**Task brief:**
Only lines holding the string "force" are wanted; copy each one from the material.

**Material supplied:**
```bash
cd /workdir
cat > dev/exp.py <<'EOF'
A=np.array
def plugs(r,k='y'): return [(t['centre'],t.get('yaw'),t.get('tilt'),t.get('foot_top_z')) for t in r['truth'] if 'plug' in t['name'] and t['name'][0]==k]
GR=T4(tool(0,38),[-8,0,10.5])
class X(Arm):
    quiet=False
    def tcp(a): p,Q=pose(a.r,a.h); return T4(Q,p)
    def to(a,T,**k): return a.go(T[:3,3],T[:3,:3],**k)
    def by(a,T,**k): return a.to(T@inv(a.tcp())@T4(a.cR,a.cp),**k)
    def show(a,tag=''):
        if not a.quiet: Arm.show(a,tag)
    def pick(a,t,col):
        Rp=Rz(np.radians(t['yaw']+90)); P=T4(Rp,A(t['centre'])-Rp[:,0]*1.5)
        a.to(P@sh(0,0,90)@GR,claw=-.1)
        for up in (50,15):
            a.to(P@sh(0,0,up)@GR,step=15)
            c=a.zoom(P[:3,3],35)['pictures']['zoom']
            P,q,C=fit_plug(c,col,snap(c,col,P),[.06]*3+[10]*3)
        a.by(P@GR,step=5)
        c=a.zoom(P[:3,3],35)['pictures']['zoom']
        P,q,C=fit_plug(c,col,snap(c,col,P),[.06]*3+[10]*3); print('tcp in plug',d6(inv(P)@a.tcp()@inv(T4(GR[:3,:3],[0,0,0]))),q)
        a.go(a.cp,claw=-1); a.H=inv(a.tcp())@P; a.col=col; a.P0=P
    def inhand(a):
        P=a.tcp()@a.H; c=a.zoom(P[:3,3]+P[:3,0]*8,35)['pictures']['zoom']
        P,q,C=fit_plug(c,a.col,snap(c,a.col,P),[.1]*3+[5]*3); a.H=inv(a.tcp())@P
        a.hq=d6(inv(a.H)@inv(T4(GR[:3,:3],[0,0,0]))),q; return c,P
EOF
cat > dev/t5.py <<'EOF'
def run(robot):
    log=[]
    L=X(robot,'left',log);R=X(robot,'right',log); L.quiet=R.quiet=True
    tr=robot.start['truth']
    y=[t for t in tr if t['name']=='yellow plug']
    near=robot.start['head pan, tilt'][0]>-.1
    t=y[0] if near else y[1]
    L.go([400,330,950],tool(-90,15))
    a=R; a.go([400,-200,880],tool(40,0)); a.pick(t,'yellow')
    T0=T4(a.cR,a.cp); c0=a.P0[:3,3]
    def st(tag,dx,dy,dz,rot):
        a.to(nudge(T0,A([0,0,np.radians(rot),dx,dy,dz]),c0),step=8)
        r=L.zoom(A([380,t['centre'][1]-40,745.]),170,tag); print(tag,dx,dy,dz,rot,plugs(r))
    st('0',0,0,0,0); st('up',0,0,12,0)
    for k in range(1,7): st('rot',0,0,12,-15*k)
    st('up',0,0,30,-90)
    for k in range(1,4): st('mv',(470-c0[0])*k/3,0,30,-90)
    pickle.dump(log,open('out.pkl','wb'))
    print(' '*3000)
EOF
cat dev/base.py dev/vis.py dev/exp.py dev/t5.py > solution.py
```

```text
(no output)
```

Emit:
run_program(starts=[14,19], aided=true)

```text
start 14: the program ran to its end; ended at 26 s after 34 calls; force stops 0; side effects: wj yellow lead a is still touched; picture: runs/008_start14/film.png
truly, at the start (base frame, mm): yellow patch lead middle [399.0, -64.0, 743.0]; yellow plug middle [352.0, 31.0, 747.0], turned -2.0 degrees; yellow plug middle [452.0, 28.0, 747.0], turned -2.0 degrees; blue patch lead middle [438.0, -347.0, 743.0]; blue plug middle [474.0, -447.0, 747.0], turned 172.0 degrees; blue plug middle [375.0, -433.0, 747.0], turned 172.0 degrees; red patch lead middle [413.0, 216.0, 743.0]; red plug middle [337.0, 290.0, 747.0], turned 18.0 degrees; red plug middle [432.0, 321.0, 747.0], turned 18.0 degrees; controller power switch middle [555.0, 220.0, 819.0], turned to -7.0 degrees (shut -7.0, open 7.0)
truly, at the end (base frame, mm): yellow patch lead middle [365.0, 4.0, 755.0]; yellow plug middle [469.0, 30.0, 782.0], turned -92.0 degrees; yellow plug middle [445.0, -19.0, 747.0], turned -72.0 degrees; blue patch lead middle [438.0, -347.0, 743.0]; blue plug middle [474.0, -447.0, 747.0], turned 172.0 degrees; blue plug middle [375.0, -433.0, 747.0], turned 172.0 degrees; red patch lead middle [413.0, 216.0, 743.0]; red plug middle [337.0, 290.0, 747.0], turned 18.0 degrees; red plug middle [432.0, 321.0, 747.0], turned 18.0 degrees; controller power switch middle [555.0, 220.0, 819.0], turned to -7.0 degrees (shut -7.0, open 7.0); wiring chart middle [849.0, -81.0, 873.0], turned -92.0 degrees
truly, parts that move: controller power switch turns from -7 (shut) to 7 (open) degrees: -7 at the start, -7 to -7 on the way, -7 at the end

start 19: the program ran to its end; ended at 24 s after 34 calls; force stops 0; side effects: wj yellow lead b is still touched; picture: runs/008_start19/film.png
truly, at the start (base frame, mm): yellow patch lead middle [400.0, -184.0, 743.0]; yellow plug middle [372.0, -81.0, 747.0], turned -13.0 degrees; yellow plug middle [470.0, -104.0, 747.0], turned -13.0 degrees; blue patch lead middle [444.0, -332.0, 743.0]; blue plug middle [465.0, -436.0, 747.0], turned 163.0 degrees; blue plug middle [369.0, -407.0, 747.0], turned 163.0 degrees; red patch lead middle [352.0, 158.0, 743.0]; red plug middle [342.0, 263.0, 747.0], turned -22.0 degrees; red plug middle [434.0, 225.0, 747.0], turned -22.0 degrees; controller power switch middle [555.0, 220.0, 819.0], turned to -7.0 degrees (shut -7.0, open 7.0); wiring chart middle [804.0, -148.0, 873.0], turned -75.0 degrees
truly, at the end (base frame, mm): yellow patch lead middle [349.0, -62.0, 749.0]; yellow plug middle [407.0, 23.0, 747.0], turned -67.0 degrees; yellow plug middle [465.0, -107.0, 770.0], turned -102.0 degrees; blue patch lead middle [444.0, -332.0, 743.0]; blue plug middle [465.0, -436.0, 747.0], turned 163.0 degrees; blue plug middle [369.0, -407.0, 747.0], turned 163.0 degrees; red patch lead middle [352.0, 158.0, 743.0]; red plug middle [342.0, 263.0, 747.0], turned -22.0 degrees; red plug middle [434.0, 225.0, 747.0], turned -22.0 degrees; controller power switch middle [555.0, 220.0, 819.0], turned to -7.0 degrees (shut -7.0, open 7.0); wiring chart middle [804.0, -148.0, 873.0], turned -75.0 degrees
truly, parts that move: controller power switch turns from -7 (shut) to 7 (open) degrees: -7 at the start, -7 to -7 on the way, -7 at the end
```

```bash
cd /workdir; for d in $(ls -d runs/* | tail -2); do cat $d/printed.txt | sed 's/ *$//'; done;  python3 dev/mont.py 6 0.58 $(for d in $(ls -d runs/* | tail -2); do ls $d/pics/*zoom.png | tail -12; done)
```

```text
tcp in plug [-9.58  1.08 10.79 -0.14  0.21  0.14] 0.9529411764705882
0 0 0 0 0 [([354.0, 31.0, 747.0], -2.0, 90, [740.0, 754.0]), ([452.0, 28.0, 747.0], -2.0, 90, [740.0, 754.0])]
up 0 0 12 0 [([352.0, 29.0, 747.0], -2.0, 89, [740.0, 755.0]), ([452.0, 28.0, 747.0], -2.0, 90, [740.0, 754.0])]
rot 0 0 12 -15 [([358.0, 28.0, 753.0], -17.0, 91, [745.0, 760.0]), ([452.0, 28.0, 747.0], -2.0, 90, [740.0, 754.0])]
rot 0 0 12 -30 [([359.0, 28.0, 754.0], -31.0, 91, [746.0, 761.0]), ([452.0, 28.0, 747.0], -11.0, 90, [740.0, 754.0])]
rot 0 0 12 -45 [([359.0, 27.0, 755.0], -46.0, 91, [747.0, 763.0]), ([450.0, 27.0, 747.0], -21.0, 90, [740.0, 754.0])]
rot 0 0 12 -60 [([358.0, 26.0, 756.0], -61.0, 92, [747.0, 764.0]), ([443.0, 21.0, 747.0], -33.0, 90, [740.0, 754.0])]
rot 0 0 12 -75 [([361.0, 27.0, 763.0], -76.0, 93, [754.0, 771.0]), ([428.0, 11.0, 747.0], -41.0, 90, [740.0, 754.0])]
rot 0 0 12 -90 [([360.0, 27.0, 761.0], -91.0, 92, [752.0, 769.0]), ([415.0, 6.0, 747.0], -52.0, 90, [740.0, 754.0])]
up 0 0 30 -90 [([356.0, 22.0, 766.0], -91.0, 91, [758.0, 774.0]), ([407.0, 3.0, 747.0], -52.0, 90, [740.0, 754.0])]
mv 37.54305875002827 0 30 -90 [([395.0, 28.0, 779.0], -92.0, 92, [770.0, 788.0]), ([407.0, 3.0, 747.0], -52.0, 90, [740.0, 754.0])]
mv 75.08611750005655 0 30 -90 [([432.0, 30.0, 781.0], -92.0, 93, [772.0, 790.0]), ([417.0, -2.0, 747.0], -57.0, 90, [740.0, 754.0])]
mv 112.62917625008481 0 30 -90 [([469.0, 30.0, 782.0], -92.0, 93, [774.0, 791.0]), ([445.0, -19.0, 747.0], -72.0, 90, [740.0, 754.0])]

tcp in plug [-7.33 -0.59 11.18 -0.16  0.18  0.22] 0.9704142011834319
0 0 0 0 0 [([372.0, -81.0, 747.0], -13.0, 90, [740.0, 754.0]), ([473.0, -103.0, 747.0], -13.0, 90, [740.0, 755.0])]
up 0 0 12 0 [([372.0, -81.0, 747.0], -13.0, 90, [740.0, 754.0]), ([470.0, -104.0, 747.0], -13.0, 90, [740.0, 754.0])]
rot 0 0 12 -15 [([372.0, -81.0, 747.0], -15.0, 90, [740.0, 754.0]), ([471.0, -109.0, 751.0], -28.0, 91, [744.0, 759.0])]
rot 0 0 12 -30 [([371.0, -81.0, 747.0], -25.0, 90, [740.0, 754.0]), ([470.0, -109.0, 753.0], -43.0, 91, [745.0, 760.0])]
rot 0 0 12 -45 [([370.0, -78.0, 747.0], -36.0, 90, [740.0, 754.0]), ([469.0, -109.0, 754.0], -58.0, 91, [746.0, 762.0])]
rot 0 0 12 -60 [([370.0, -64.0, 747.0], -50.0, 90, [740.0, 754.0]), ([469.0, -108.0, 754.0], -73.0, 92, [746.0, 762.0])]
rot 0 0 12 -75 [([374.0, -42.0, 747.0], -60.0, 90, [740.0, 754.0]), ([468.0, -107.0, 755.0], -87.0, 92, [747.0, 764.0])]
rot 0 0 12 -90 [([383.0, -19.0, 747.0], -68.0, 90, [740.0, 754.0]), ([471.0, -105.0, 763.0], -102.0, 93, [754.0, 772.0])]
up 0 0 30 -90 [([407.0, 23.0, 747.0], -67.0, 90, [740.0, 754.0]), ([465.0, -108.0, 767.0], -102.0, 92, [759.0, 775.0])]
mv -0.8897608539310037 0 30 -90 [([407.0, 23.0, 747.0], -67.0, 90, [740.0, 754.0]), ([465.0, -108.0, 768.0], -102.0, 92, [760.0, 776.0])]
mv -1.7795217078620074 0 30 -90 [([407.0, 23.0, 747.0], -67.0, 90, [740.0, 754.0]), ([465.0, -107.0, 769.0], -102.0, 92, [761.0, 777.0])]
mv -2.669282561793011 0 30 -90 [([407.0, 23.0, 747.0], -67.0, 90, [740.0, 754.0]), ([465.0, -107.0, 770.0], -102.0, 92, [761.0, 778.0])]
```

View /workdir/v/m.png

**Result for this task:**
start 14: the program ran to its end; ended at 26 s after 34 calls; force stops 0; side effects: wj yellow lead a is still touched; picture: runs/008_start14/film.png
start 19: the program ran to its end; ended at 24 s after 34 calls; force stops 0; side effects: wj yellow lead b is still touched; picture: runs/008_start19/film.png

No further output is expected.